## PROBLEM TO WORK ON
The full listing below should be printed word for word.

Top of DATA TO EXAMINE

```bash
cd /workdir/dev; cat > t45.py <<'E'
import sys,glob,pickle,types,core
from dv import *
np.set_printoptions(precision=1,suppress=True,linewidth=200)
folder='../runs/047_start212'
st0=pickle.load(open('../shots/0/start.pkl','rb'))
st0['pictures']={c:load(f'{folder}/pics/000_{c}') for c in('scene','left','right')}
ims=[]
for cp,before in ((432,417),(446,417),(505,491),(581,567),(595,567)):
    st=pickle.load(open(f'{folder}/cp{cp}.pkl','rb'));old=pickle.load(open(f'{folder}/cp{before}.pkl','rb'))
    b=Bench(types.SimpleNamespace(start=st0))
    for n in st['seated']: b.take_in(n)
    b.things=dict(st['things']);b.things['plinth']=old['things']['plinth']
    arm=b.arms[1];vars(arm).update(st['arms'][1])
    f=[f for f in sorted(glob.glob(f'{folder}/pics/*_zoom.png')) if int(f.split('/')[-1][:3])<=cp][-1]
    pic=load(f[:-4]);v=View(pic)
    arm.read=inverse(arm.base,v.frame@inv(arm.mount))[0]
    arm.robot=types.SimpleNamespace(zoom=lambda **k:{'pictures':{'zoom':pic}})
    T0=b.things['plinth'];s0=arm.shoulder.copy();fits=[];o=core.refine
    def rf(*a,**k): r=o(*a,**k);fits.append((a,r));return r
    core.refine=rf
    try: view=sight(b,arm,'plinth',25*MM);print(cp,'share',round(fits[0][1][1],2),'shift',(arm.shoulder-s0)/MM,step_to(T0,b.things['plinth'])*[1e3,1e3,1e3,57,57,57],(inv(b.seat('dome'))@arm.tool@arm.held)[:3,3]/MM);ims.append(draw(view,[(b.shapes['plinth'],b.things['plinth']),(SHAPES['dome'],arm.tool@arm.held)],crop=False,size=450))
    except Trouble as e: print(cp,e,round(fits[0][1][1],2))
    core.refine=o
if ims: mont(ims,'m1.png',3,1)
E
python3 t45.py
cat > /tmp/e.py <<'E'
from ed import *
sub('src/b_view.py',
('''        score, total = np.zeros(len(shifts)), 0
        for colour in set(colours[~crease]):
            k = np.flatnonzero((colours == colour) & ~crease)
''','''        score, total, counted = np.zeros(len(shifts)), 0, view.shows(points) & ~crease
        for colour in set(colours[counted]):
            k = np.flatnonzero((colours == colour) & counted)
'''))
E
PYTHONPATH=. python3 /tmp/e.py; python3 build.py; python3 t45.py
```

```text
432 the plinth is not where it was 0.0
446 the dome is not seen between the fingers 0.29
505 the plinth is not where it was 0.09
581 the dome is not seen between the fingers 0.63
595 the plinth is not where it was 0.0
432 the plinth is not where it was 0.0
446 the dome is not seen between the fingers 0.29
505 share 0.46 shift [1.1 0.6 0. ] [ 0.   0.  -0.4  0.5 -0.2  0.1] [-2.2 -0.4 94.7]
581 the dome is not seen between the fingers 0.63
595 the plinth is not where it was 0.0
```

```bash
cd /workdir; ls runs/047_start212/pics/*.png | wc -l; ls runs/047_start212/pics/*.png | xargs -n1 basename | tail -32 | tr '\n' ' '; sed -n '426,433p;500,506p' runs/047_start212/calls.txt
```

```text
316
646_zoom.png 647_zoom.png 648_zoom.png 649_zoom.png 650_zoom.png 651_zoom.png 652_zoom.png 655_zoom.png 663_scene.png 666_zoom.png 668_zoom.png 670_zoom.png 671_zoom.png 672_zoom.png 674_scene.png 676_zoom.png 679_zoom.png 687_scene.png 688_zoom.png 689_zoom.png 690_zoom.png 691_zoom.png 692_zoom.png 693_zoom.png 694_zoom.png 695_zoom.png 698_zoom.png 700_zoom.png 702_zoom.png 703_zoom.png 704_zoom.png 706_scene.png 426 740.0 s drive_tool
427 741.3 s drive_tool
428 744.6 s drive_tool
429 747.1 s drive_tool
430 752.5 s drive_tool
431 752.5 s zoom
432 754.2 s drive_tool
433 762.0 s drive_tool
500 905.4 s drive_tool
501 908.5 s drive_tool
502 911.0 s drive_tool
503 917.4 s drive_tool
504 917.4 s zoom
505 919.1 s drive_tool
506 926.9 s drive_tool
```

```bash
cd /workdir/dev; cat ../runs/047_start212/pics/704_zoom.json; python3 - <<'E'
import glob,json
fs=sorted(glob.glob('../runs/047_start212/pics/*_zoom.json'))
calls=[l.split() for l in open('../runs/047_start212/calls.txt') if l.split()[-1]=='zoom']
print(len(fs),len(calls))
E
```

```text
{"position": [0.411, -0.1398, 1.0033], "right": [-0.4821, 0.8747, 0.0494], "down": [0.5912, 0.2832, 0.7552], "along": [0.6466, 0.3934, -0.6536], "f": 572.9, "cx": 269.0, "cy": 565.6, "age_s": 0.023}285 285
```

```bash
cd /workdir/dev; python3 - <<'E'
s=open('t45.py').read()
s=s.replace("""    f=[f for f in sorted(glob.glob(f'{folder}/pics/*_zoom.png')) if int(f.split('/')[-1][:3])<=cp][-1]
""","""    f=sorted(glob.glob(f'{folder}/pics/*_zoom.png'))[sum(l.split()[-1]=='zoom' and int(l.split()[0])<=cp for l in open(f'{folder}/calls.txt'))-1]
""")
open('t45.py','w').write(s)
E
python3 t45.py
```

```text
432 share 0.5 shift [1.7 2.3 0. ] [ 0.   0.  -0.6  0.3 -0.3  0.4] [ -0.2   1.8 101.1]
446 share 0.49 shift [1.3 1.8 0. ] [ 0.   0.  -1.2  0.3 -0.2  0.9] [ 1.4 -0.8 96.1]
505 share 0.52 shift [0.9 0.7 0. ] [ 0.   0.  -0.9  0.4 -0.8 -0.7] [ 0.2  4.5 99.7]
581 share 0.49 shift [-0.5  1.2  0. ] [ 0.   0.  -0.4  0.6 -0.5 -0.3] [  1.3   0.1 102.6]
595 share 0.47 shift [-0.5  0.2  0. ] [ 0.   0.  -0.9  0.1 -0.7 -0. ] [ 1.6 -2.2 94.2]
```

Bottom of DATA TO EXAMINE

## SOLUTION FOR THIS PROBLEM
```bash
cd /workdir/dev; cat > t45.py <<'E'
import sys,glob,pickle,types,core
from dv import *
np.set_printoptions(precision=1,suppress=True,linewidth=200)
folder='../runs/047_start212'
st0=pickle.load(open('../shots/0/start.pkl','rb'))
st0['pictures']={c:load(f'{folder}/pics/000_{c}') for c in('scene','left','right')}
ims=[]
for cp,before in ((432,417),(446,417),(505,491),(581,567),(595,567)):
    st=pickle.load(open(f'{folder}/cp{cp}.pkl','rb'));old=pickle.load(open(f'{folder}/cp{before}.pkl','rb'))
    b=Bench(types.SimpleNamespace(start=st0))
    for n in st['seated']: b.take_in(n)
    b.things=dict(st['things']);b.things['plinth']=old['things']['plinth']
    arm=b.arms[1];vars(arm).update(st['arms'][1])
    f=[f for f in sorted(glob.glob(f'{folder}/pics/*_zoom.png')) if int(f.split('/')[-1][:3])<=cp][-1]
    pic=load(f[:-4]);v=View(pic)
    arm.read=inverse(arm.base,v.frame@inv(arm.mount))[0]
    arm.robot=types.SimpleNamespace(zoom=lambda **k:{'pictures':{'zoom':pic}})
    T0=b.things['plinth'];s0=arm.shoulder.copy();fits=[];o=core.refine
    def rf(*a,**k): r=o(*a,**k);fits.append((a,r));return r
    core.refine=rf
    try: view=sight(b,arm,'plinth',25*MM);print(cp,'share',round(fits[0][1][1],2),'shift',(arm.shoulder-s0)/MM,step_to(T0,b.things['plinth'])*[1e3,1e3,1e3,57,57,57],(inv(b.seat('dome'))@arm.tool@arm.held)[:3,3]/MM);ims.append(draw(view,[(b.shapes['plinth'],b.things['plinth']),(SHAPES['dome'],arm.tool@arm.held)],crop=False,size=450))
    except Trouble as e: print(cp,e,round(fits[0][1][1],2))
    core.refine=o
if ims: mont(ims,'m1.png',3,1)
E
python3 t45.py
cat > /tmp/e.py <<'E'
from ed import *
sub('src/b_view.py',
('''        score, total = np.zeros(len(shifts)), 0
        for colour in set(colours[~crease]):
            k = np.flatnonzero((colours == colour) & ~crease)
''','''        score, total, counted = np.zeros(len(shifts)), 0, view.shows(points) & ~crease
        for colour in set(colours[counted]):
            k = np.flatnonzero((colours == colour) & counted)
'''))
E
PYTHONPATH=. python3 /tmp/e.py; python3 build.py; python3 t45.py
```

```text
432 the plinth is not where it was 0.0
446 the dome is not seen between the fingers 0.29
505 the plinth is not where it was 0.09
581 the dome is not seen between the fingers 0.63
595 the plinth is not where it was 0.0
432 the plinth is not where it was 0.0
446 the dome is not seen between the fingers 0.29
505 share 0.46 shift [1.1 0.6 0. ] [ 0.   0.  -0.4  0.5 -0.2  0.1] [-2.2 -0.4 94.7]
581 the dome is not seen between the fingers 0.63
595 the plinth is not where it was 0.0
```

```bash
cd /workdir; ls runs/047_start212/pics/*.png | wc -l; ls runs/047_start212/pics/*.png | xargs -n1 basename | tail -32 | tr '\n' ' '; sed -n '426,433p;500,506p' runs/047_start212/calls.txt
```

```text
316
646_zoom.png 647_zoom.png 648_zoom.png 649_zoom.png 650_zoom.png 651_zoom.png 652_zoom.png 655_zoom.png 663_scene.png 666_zoom.png 668_zoom.png 670_zoom.png 671_zoom.png 672_zoom.png 674_scene.png 676_zoom.png 679_zoom.png 687_scene.png 688_zoom.png 689_zoom.png 690_zoom.png 691_zoom.png 692_zoom.png 693_zoom.png 694_zoom.png 695_zoom.png 698_zoom.png 700_zoom.png 702_zoom.png 703_zoom.png 704_zoom.png 706_scene.png 426 740.0 s drive_tool
427 741.3 s drive_tool
428 744.6 s drive_tool
429 747.1 s drive_tool
430 752.5 s drive_tool
431 752.5 s zoom
432 754.2 s drive_tool
433 762.0 s drive_tool
500 905.4 s drive_tool
501 908.5 s drive_tool
502 911.0 s drive_tool
503 917.4 s drive_tool
504 917.4 s zoom
505 919.1 s drive_tool
506 926.9 s drive_tool
```

```bash
cd /workdir/dev; cat ../runs/047_start212/pics/704_zoom.json; python3 - <<'E'
import glob,json
fs=sorted(glob.glob('../runs/047_start212/pics/*_zoom.json'))
calls=[l.split() for l in open('../runs/047_start212/calls.txt') if l.split()[-1]=='zoom']
print(len(fs),len(calls))
E
```

```text
{"position": [0.411, -0.1398, 1.0033], "right": [-0.4821, 0.8747, 0.0494], "down": [0.5912, 0.2832, 0.7552], "along": [0.6466, 0.3934, -0.6536], "f": 572.9, "cx": 269.0, "cy": 565.6, "age_s": 0.023}285 285
```

```bash
cd /workdir/dev; python3 - <<'E'
s=open('t45.py').read()
s=s.replace("""    f=[f for f in sorted(glob.glob(f'{folder}/pics/*_zoom.png')) if int(f.split('/')[-1][:3])<=cp][-1]
""","""    f=sorted(glob.glob(f'{folder}/pics/*_zoom.png'))[sum(l.split()[-1]=='zoom' and int(l.split()[0])<=cp for l in open(f'{folder}/calls.txt'))-1]
""")
open('t45.py','w').write(s)
E
python3 t45.py
```

```text
432 share 0.5 shift [1.7 2.3 0. ] [ 0.   0.  -0.6  0.3 -0.3  0.4] [ -0.2   1.8 101.1]
446 share 0.49 shift [1.3 1.8 0. ] [ 0.   0.  -1.2  0.3 -0.2  0.9] [ 1.4 -0.8 96.1]
505 share 0.52 shift [0.9 0.7 0. ] [ 0.   0.  -0.9  0.4 -0.8 -0.7] [ 0.2  4.5 99.7]
581 share 0.49 shift [-0.5  1.2  0. ] [ 0.   0.  -0.4  0.6 -0.5 -0.3] [  1.3   0.1 102.6]
595 share 0.47 shift [-0.5  0.2  0. ] [ 0.   0.  -0.9  0.1 -0.7 -0. ] [ 1.6 -2.2 94.2]
```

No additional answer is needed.